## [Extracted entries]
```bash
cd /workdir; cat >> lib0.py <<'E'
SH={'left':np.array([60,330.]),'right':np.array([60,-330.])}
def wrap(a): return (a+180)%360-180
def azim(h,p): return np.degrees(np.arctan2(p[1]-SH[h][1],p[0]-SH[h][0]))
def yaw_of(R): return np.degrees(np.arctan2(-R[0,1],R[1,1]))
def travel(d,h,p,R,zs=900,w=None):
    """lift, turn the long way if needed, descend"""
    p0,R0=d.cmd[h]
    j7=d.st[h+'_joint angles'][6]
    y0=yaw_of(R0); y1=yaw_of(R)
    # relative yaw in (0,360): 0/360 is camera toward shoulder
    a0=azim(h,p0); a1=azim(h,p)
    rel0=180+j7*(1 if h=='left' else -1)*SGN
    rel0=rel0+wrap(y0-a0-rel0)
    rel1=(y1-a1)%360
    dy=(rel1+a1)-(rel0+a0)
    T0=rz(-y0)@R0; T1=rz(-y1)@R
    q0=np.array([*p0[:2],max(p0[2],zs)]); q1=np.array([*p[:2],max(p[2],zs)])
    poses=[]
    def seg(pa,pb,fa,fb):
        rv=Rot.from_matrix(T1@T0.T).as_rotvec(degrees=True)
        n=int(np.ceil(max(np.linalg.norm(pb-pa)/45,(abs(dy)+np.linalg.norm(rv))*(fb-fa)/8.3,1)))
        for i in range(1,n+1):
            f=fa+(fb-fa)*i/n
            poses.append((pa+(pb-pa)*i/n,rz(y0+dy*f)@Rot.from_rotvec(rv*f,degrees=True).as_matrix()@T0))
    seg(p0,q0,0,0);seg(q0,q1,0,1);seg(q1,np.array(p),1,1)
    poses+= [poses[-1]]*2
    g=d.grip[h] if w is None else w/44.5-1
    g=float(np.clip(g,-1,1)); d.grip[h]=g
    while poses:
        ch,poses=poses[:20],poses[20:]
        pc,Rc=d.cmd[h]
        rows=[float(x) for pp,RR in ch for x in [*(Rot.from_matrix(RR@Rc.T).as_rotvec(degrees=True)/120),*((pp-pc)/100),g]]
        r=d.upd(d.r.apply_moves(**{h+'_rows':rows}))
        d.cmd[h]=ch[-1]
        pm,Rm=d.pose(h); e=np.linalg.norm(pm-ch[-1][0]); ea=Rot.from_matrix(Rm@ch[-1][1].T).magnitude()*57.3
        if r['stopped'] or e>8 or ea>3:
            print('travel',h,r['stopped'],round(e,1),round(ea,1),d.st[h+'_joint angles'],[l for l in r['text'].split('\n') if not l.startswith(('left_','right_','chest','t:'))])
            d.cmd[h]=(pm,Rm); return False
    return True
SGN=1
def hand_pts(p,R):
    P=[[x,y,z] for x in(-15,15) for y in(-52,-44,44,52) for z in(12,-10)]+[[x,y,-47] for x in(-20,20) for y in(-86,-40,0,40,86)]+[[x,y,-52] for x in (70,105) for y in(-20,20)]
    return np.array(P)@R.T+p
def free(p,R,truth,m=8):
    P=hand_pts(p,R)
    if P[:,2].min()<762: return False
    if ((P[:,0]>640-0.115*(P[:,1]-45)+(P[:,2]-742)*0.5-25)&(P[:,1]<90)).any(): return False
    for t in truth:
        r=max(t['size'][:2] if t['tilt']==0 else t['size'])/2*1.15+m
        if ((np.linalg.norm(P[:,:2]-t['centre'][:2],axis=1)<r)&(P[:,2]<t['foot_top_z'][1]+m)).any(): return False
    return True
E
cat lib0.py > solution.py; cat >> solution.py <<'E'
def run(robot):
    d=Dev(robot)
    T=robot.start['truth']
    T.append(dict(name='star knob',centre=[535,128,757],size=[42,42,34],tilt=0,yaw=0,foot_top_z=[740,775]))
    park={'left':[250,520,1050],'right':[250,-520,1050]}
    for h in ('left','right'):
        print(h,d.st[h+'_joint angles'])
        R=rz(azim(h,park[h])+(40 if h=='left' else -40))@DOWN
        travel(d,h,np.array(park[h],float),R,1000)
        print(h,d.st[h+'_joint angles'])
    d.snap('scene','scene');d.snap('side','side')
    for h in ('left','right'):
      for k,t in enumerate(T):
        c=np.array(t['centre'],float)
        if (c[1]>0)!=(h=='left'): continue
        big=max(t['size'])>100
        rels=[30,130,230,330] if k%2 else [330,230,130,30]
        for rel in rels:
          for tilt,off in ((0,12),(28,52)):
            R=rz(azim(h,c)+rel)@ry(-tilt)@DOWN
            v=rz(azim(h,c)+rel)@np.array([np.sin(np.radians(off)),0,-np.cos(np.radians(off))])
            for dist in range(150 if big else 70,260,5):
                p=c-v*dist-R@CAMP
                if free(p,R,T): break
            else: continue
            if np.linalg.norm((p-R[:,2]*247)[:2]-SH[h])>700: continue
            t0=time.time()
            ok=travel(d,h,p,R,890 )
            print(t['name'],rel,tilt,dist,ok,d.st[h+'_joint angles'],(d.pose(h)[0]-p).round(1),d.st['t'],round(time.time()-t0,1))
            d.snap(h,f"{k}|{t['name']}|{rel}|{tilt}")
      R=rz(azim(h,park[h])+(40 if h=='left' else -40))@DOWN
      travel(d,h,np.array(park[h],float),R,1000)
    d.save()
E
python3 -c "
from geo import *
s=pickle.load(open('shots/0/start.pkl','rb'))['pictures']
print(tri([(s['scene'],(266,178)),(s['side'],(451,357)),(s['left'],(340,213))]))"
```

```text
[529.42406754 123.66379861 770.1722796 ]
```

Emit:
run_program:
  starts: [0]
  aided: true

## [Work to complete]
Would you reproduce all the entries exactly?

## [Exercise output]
```bash
cd /workdir; cat >> lib0.py <<'E'
SH={'left':np.array([60,330.]),'right':np.array([60,-330.])}
def wrap(a): return (a+180)%360-180
def azim(h,p): return np.degrees(np.arctan2(p[1]-SH[h][1],p[0]-SH[h][0]))
def yaw_of(R): return np.degrees(np.arctan2(-R[0,1],R[1,1]))
def travel(d,h,p,R,zs=900,w=None):
    """lift, turn the long way if needed, descend"""
    p0,R0=d.cmd[h]
    j7=d.st[h+'_joint angles'][6]
    y0=yaw_of(R0); y1=yaw_of(R)
    # relative yaw in (0,360): 0/360 is camera toward shoulder
    a0=azim(h,p0); a1=azim(h,p)
    rel0=180+j7*(1 if h=='left' else -1)*SGN
    rel0=rel0+wrap(y0-a0-rel0)
    rel1=(y1-a1)%360
    dy=(rel1+a1)-(rel0+a0)
    T0=rz(-y0)@R0; T1=rz(-y1)@R
    q0=np.array([*p0[:2],max(p0[2],zs)]); q1=np.array([*p[:2],max(p[2],zs)])
    poses=[]
    def seg(pa,pb,fa,fb):
        rv=Rot.from_matrix(T1@T0.T).as_rotvec(degrees=True)
        n=int(np.ceil(max(np.linalg.norm(pb-pa)/45,(abs(dy)+np.linalg.norm(rv))*(fb-fa)/8.3,1)))
        for i in range(1,n+1):
            f=fa+(fb-fa)*i/n
            poses.append((pa+(pb-pa)*i/n,rz(y0+dy*f)@Rot.from_rotvec(rv*f,degrees=True).as_matrix()@T0))
    seg(p0,q0,0,0);seg(q0,q1,0,1);seg(q1,np.array(p),1,1)
    poses+= [poses[-1]]*2
    g=d.grip[h] if w is None else w/44.5-1
    g=float(np.clip(g,-1,1)); d.grip[h]=g
    while poses:
        ch,poses=poses[:20],poses[20:]
        pc,Rc=d.cmd[h]
        rows=[float(x) for pp,RR in ch for x in [*(Rot.from_matrix(RR@Rc.T).as_rotvec(degrees=True)/120),*((pp-pc)/100),g]]
        r=d.upd(d.r.apply_moves(**{h+'_rows':rows}))
        d.cmd[h]=ch[-1]
        pm,Rm=d.pose(h); e=np.linalg.norm(pm-ch[-1][0]); ea=Rot.from_matrix(Rm@ch[-1][1].T).magnitude()*57.3
        if r['stopped'] or e>8 or ea>3:
            print('travel',h,r['stopped'],round(e,1),round(ea,1),d.st[h+'_joint angles'],[l for l in r['text'].split('\n') if not l.startswith(('left_','right_','chest','t:'))])
            d.cmd[h]=(pm,Rm); return False
    return True
SGN=1
def hand_pts(p,R):
    P=[[x,y,z] for x in(-15,15) for y in(-52,-44,44,52) for z in(12,-10)]+[[x,y,-47] for x in(-20,20) for y in(-86,-40,0,40,86)]+[[x,y,-52] for x in (70,105) for y in(-20,20)]
    return np.array(P)@R.T+p
def free(p,R,truth,m=8):
    P=hand_pts(p,R)
    if P[:,2].min()<762: return False
    if ((P[:,0]>640-0.115*(P[:,1]-45)+(P[:,2]-742)*0.5-25)&(P[:,1]<90)).any(): return False
    for t in truth:
        r=max(t['size'][:2] if t['tilt']==0 else t['size'])/2*1.15+m
        if ((np.linalg.norm(P[:,:2]-t['centre'][:2],axis=1)<r)&(P[:,2]<t['foot_top_z'][1]+m)).any(): return False
    return True
E
cat lib0.py > solution.py; cat >> solution.py <<'E'
def run(robot):
    d=Dev(robot)
    T=robot.start['truth']
    T.append(dict(name='star knob',centre=[535,128,757],size=[42,42,34],tilt=0,yaw=0,foot_top_z=[740,775]))
    park={'left':[250,520,1050],'right':[250,-520,1050]}
    for h in ('left','right'):
        print(h,d.st[h+'_joint angles'])
        R=rz(azim(h,park[h])+(40 if h=='left' else -40))@DOWN
        travel(d,h,np.array(park[h],float),R,1000)
        print(h,d.st[h+'_joint angles'])
    d.snap('scene','scene');d.snap('side','side')
    for h in ('left','right'):
      for k,t in enumerate(T):
        c=np.array(t['centre'],float)
        if (c[1]>0)!=(h=='left'): continue
        big=max(t['size'])>100
        rels=[30,130,230,330] if k%2 else [330,230,130,30]
        for rel in rels:
          for tilt,off in ((0,12),(28,52)):
            R=rz(azim(h,c)+rel)@ry(-tilt)@DOWN
            v=rz(azim(h,c)+rel)@np.array([np.sin(np.radians(off)),0,-np.cos(np.radians(off))])
            for dist in range(150 if big else 70,260,5):
                p=c-v*dist-R@CAMP
                if free(p,R,T): break
            else: continue
            if np.linalg.norm((p-R[:,2]*247)[:2]-SH[h])>700: continue
            t0=time.time()
            ok=travel(d,h,p,R,890 )
            print(t['name'],rel,tilt,dist,ok,d.st[h+'_joint angles'],(d.pose(h)[0]-p).round(1),d.st['t'],round(time.time()-t0,1))
            d.snap(h,f"{k}|{t['name']}|{rel}|{tilt}")
      R=rz(azim(h,park[h])+(40 if h=='left' else -40))@DOWN
      travel(d,h,np.array(park[h],float),R,1000)
    d.save()
E
python3 -c "
from geo import *
s=pickle.load(open('shots/0/start.pkl','rb'))['pictures']
print(tri([(s['scene'],(266,178)),(s['side'],(451,357)),(s['left'],(340,213))]))"
```

```text
[529.42406754 123.66379861 770.1722796 ]
```

Emit:
run_program:
  starts: [0]
  aided: true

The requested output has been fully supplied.